A Personal Story
She was something desirable and rare that he had fought for and made his own, But never again, an intangible whisper in the dusk, or on the breeze of night, There are all kinds of love in the world, but never the same love twice."
F. Scott Fitzgerald, from "The Sensible Thing"
I cried when I read it - the phrase stuck with me, and eventually, I found myself on the phone with Wendy Schmaltz, the agent for the Fitzgerald estate, asking if I could make the movie.
I had always been a fan of Fitzgerald, and when I read The Sensible Thing, it really struck a chord with me. It's a story that recalls a searing moment in life for so many of us -- that first love, it's inevitable end, and the realization that you can never go back.
When the approval came through, I packed up my laptop and headed down the coast to San Simeon on a weekend writer's retreat. I needed to sink into the work of Fitzgerald, to understand the characters and find ways to interpret the narrative voice as I had previously done with theatrical performance pieces, but this time through the medium of film.

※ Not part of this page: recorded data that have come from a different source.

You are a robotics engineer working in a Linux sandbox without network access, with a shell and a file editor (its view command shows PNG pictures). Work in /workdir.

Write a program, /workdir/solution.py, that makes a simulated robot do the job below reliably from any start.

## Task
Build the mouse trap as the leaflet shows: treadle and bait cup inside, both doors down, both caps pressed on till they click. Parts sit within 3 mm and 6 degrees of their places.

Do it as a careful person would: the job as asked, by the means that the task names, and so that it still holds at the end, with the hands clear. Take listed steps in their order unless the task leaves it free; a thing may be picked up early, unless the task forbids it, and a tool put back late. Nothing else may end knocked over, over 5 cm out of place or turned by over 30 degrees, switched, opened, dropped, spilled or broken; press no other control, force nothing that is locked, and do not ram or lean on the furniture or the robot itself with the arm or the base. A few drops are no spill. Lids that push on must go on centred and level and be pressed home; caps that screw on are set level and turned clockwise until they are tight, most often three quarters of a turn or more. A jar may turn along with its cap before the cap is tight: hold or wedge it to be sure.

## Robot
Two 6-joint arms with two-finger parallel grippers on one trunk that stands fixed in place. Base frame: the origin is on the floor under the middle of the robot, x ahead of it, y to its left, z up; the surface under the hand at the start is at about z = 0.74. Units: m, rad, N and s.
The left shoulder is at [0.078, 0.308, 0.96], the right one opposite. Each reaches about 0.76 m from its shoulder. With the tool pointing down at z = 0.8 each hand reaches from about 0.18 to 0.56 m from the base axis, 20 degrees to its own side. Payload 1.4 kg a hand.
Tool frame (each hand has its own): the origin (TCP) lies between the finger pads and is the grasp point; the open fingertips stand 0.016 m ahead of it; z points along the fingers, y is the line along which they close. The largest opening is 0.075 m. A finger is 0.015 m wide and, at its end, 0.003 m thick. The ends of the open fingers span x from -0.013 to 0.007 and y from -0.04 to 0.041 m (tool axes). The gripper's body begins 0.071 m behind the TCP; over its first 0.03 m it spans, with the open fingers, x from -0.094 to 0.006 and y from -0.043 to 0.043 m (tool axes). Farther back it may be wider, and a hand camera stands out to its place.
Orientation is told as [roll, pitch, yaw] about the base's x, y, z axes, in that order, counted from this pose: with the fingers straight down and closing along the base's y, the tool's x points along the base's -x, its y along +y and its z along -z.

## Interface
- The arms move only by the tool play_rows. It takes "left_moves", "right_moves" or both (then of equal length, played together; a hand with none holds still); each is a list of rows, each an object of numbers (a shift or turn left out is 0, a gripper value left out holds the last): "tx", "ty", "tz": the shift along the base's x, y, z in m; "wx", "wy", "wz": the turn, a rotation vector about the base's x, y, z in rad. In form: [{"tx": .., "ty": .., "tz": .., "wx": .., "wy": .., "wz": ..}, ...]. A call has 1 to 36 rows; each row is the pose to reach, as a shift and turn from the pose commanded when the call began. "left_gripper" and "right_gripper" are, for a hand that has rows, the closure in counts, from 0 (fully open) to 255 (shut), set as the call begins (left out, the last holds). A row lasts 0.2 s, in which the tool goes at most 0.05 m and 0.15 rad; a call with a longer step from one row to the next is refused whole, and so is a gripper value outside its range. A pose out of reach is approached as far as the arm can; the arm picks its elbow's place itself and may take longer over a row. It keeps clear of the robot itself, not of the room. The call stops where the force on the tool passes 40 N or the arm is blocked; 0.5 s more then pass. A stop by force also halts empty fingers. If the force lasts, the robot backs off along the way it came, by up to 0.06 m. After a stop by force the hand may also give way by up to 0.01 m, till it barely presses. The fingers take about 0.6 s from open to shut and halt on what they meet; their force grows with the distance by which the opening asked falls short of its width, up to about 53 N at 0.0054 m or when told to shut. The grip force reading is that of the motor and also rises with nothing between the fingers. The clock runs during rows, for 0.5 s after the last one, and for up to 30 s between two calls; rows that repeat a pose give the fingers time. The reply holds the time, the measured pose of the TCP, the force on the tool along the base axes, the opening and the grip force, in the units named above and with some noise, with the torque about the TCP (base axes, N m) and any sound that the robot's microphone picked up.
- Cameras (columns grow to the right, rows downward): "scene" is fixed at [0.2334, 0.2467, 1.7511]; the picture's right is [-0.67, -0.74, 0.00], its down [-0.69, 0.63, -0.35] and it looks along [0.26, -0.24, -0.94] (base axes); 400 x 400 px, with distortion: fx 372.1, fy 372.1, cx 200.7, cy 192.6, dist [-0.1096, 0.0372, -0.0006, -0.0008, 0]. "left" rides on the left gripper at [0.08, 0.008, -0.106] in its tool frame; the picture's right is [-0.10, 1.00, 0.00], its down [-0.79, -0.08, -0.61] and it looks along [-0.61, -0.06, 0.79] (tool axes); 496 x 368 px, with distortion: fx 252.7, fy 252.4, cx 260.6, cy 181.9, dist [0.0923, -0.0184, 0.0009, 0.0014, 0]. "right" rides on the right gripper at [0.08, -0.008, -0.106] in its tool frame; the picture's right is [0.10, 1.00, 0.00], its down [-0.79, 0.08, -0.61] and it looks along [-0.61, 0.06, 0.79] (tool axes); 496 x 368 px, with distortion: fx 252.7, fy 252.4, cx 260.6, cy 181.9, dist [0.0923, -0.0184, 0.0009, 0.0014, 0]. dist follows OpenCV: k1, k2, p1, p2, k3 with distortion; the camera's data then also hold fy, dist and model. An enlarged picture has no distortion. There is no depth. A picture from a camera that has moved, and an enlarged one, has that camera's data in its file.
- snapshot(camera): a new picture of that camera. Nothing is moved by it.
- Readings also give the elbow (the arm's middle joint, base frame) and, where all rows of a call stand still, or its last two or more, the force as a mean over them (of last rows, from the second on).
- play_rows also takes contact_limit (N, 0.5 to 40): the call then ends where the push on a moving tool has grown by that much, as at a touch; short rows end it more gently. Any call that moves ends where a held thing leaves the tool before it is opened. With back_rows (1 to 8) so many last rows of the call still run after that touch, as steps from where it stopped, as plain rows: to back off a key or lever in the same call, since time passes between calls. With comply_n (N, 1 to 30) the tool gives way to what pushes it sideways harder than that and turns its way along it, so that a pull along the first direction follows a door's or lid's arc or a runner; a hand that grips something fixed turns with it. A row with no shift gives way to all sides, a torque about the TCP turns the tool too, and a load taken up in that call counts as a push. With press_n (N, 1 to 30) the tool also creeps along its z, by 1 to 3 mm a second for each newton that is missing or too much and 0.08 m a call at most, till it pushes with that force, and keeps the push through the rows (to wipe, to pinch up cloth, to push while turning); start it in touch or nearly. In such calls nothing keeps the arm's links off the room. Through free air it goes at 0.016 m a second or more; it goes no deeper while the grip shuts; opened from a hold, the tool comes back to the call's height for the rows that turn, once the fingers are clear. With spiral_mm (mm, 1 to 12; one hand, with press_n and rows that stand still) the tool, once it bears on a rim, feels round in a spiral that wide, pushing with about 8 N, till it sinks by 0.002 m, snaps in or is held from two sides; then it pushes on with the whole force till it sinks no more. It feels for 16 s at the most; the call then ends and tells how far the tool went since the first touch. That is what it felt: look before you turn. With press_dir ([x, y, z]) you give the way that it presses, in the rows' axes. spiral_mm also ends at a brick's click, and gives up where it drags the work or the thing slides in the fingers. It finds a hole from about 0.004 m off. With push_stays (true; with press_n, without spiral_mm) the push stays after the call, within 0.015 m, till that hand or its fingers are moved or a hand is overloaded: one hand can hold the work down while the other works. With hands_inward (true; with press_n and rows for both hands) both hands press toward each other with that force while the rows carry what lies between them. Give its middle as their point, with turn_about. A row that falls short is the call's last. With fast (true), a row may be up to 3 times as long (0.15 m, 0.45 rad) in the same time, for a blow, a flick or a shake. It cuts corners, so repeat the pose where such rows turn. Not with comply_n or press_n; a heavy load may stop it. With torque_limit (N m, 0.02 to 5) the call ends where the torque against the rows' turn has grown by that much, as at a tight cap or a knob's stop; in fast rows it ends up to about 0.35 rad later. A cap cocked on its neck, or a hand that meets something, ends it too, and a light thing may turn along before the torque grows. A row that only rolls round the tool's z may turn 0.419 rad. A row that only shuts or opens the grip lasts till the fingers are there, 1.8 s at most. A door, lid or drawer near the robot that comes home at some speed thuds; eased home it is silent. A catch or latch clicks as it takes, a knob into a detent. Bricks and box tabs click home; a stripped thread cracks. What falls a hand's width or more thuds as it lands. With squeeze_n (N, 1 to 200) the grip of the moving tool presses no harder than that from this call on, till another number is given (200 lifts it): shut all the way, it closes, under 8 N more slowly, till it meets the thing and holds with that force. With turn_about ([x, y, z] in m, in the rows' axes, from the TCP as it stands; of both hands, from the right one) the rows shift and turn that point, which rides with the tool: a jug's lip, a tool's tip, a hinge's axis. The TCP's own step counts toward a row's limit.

Fitzgerald, at first glance, seems to embody the quintessential prep school male perspective. His work can be so easily dismissed by those who don't fit into the "WASP" persona, but oh, what a grave mistake that would be! My explorations into his work brought me to a much different conclusion. And revealed a tragedy far deeper than the seemingly simple nostalgic story of a boy who can't marry his sweetheart for lack of money.
San Simeon was perfect. A half-deserted windswept town on the Pacific coast, I sat outside on the deck at the Motel 6 and racked my brain to the tune of the waves crashing against the rocks. I took two pilgrimages to the infamous Hearst castle, a perfect inspiration for the time period of the story, and, surprisingly, the seed of what became, for me, the underlying tragedy of the film. It had to do with money and status, and being trapped by the need to have these things.
The Sensible Thing is, ostensibly, the story of George, a young man without enough money to marry his sweetheart. She ends up breaking off the engagement, even though she loves him, because there is no promise that he can support himself, much less her. Poor guy. Well, he goes off to make his fame and fortune, returning triumphant a year later to win her back -- and he does. Happy ending, right? He gets the girl. And they live happily ever after. Classic. Sweet. Simple.
Then why do we walk away feeling like this couple will never be happy?
Life is not so simple. Fairy Tales have endings, but lives keep going. The compromises and decisions George and Jonquil make along the way reveal too much about their own natures, and make a pure, innocent love impossible.
As I wrote, and even more so, as we rehearsed, it became clear to me that real tragic character in this story is not George, but Jonquil. She is the quintessential Fitzgerald woman, the sought after, the unattainable, beautiful, smart, in control. She's got George wrapped around her little finger. Jonquil has spent a lifetime learning how to work a man, learning how to play the little games that cause men to fall in love with her. But she has done this out of necessity, because she has also learned from birth that the particular man she chooses will be the key to her success in life. She is defined by her man.
This is why George presents a problem. She falls in love with him, even though he is not wealthy, and has no status in her world. She sees something in him, a spark, a talent - something that awakens her own spirit. He's a brilliant young engineer, and she loves this, but is also aware that it would probably take a lifetime of work to put him in the proper financial position to marry her. So she encourages him to go to New York and sell insurance, hoping he'll quickly make his fame and fortune.
This is the fatal defining moment. George compromises his integrity to do something he hates, and he's a miserable failure at it. Jonquil is disappointed, and without the spark he had as an engineer pursuing his passion, he becomes a lot less attractive to her as well. This makes it easier for her to finally do what her culture deems the "sensible thing," and she sends him away. Utterly defeated, George leaves to start over again somewhere else.
But consider Jonquil... Quickly she realizes the selfishness and shortsightedness of her actions. She compromised both his integrity and her own, and now she is left to live with the reality of what she has given up. She dives back into her life of parties with the local beaux, quickly realizing how shallow and materialistic they are, and that she could not possibly love nor marry any one of them, after experiencing the true love she had with George. Yet, if she does not marry at all, what kind of life can she have? She is trapped.
And then George's triumphant return. Redemption? Not really. He is utterly changed. The priorities that influenced her decision to send him away became imprinted on him. When he left, it was with a new found determination to succeed - not for the love of his work, but so that he could win the girl of his dreams. It's all in the final line of the story "She was something desirable and rare that he had fought for and made his own." Innocent love was replaced by his desire to win her, to have her, to make her his own. He has become like the other men, and it is because of her. In the new George, Jonquil recognizes the very qualities she first embraced and then disdained, and she must live forever with the guilt.
Before beginning her film career, director Elise Robertson was a student of acting and literature at Northwestern University, where she played (among other roles) another classic Fitzgerald heroine, Judy Jones from the well-known short story Winter Dreams.